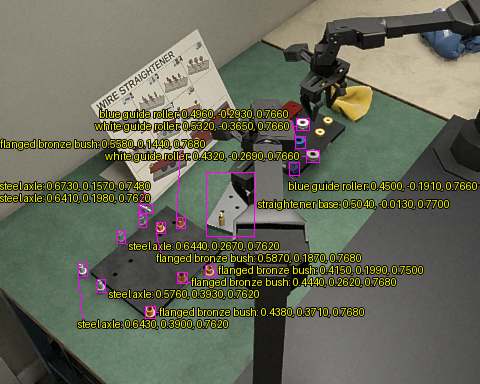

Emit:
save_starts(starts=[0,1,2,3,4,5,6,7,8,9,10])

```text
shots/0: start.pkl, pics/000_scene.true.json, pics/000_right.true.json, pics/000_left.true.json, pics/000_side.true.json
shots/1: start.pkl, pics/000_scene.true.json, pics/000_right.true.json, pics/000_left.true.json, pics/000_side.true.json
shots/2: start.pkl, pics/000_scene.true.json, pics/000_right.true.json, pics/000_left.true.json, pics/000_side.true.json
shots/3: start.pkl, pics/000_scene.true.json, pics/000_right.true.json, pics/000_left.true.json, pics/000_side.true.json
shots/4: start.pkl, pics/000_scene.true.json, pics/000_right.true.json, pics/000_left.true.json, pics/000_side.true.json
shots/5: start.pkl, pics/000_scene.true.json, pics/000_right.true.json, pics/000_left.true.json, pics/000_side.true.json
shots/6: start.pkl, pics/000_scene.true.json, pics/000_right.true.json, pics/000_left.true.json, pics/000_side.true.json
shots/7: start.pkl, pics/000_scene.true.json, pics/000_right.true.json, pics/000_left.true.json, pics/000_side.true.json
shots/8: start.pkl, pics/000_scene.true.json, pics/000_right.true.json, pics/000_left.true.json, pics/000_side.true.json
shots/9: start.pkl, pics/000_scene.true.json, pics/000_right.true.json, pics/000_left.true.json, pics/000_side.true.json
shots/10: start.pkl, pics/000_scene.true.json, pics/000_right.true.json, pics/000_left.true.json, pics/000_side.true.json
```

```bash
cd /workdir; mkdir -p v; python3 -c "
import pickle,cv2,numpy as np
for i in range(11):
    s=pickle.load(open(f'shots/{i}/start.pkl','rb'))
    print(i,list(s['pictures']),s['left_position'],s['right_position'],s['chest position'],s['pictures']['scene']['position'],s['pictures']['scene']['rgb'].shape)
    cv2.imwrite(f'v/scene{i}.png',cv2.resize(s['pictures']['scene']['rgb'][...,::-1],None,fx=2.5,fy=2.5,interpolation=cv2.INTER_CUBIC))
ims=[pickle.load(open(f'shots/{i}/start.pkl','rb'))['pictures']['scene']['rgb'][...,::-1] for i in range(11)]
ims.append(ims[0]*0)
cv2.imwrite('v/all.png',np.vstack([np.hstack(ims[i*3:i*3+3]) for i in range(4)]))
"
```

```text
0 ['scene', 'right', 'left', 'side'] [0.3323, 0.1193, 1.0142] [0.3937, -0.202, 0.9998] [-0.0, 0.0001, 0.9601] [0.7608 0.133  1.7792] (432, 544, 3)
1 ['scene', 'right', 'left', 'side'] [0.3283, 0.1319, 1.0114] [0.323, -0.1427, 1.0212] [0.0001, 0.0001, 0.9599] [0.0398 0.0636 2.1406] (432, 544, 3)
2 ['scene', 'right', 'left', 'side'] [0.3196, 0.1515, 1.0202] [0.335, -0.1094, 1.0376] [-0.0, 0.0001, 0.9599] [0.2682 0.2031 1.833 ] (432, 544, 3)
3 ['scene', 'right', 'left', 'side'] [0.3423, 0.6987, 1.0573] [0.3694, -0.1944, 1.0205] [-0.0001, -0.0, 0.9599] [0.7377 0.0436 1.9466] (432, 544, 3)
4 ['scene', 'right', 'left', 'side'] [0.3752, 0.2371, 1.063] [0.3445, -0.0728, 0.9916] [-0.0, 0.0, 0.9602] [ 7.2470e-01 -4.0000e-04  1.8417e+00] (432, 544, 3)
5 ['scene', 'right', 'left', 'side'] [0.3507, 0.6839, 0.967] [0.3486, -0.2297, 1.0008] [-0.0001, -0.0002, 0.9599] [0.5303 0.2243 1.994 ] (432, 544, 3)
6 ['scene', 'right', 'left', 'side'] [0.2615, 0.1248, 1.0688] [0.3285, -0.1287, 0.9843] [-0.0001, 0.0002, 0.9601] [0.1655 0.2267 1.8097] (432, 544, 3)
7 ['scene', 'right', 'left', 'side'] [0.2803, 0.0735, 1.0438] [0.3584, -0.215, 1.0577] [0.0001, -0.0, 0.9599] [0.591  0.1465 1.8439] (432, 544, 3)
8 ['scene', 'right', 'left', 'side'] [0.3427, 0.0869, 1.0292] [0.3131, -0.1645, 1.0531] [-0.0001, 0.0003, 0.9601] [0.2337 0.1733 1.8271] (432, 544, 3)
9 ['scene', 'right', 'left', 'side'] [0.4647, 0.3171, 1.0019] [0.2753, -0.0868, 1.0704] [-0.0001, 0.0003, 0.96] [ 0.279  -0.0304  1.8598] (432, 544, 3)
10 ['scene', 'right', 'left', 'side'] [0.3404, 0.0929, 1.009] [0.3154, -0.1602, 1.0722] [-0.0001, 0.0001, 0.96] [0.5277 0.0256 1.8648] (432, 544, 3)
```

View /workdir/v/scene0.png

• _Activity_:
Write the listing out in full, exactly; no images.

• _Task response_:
Emit:
save_starts(starts=[0,1,2,3,4,5,6,7,8,9,10])

```text
shots/0: start.pkl, pics/000_scene.true.json, pics/000_right.true.json, pics/000_left.true.json, pics/000_side.true.json
shots/1: start.pkl, pics/000_scene.true.json, pics/000_right.true.json, pics/000_left.true.json, pics/000_side.true.json
shots/2: start.pkl, pics/000_scene.true.json, pics/000_right.true.json, pics/000_left.true.json, pics/000_side.true.json
shots/3: start.pkl, pics/000_scene.true.json, pics/000_right.true.json, pics/000_left.true.json, pics/000_side.true.json
shots/4: start.pkl, pics/000_scene.true.json, pics/000_right.true.json, pics/000_left.true.json, pics/000_side.true.json
shots/5: start.pkl, pics/000_scene.true.json, pics/000_right.true.json, pics/000_left.true.json, pics/000_side.true.json
shots/6: start.pkl, pics/000_scene.true.json, pics/000_right.true.json, pics/000_left.true.json, pics/000_side.true.json
shots/7: start.pkl, pics/000_scene.true.json, pics/000_right.true.json, pics/000_left.true.json, pics/000_side.true.json
shots/8: start.pkl, pics/000_scene.true.json, pics/000_right.true.json, pics/000_left.true.json, pics/000_side.true.json
shots/9: start.pkl, pics/000_scene.true.json, pics/000_right.true.json, pics/000_left.true.json, pics/000_side.true.json
shots/10: start.pkl, pics/000_scene.true.json, pics/000_right.true.json, pics/000_left.true.json, pics/000_side.true.json
```

```bash
cd /workdir; mkdir -p v; python3 -c "
import pickle,cv2,numpy as np
for i in range(11):
    s=pickle.load(open(f'shots/{i}/start.pkl','rb'))
    print(i,list(s['pictures']),s['left_position'],s['right_position'],s['chest position'],s['pictures']['scene']['position'],s['pictures']['scene']['rgb'].shape)
    cv2.imwrite(f'v/scene{i}.png',cv2.resize(s['pictures']['scene']['rgb'][...,::-1],None,fx=2.5,fy=2.5,interpolation=cv2.INTER_CUBIC))
ims=[pickle.load(open(f'shots/{i}/start.pkl','rb'))['pictures']['scene']['rgb'][...,::-1] for i in range(11)]
ims.append(ims[0]*0)
cv2.imwrite('v/all.png',np.vstack([np.hstack(ims[i*3:i*3+3]) for i in range(4)]))
"
```

```text
0 ['scene', 'right', 'left', 'side'] [0.3323, 0.1193, 1.0142] [0.3937, -0.202, 0.9998] [-0.0, 0.0001, 0.9601] [0.7608 0.133  1.7792] (432, 544, 3)
1 ['scene', 'right', 'left', 'side'] [0.3283, 0.1319, 1.0114] [0.323, -0.1427, 1.0212] [0.0001, 0.0001, 0.9599] [0.0398 0.0636 2.1406] (432, 544, 3)
2 ['scene', 'right', 'left', 'side'] [0.3196, 0.1515, 1.0202] [0.335, -0.1094, 1.0376] [-0.0, 0.0001, 0.9599] [0.2682 0.2031 1.833 ] (432, 544, 3)
3 ['scene', 'right', 'left', 'side'] [0.3423, 0.6987, 1.0573] [0.3694, -0.1944, 1.0205] [-0.0001, -0.0, 0.9599] [0.7377 0.0436 1.9466] (432, 544, 3)
4 ['scene', 'right', 'left', 'side'] [0.3752, 0.2371, 1.063] [0.3445, -0.0728, 0.9916] [-0.0, 0.0, 0.9602] [ 7.2470e-01 -4.0000e-04  1.8417e+00] (432, 544, 3)
5 ['scene', 'right', 'left', 'side'] [0.3507, 0.6839, 0.967] [0.3486, -0.2297, 1.0008] [-0.0001, -0.0002, 0.9599] [0.5303 0.2243 1.994 ] (432, 544, 3)
6 ['scene', 'right', 'left', 'side'] [0.2615, 0.1248, 1.0688] [0.3285, -0.1287, 0.9843] [-0.0001, 0.0002, 0.9601] [0.1655 0.2267 1.8097] (432, 544, 3)
7 ['scene', 'right', 'left', 'side'] [0.2803, 0.0735, 1.0438] [0.3584, -0.215, 1.0577] [0.0001, -0.0, 0.9599] [0.591  0.1465 1.8439] (432, 544, 3)
8 ['scene', 'right', 'left', 'side'] [0.3427, 0.0869, 1.0292] [0.3131, -0.1645, 1.0531] [-0.0001, 0.0003, 0.9601] [0.2337 0.1733 1.8271] (432, 544, 3)
9 ['scene', 'right', 'left', 'side'] [0.4647, 0.3171, 1.0019] [0.2753, -0.0868, 1.0704] [-0.0001, 0.0003, 0.96] [ 0.279  -0.0304  1.8598] (432, 544, 3)
10 ['scene', 'right', 'left', 'side'] [0.3404, 0.0929, 1.009] [0.3154, -0.1602, 1.0722] [-0.0001, 0.0001, 0.96] [0.5277 0.0256 1.8648] (432, 544, 3)
```

View /workdir/v/scene0.png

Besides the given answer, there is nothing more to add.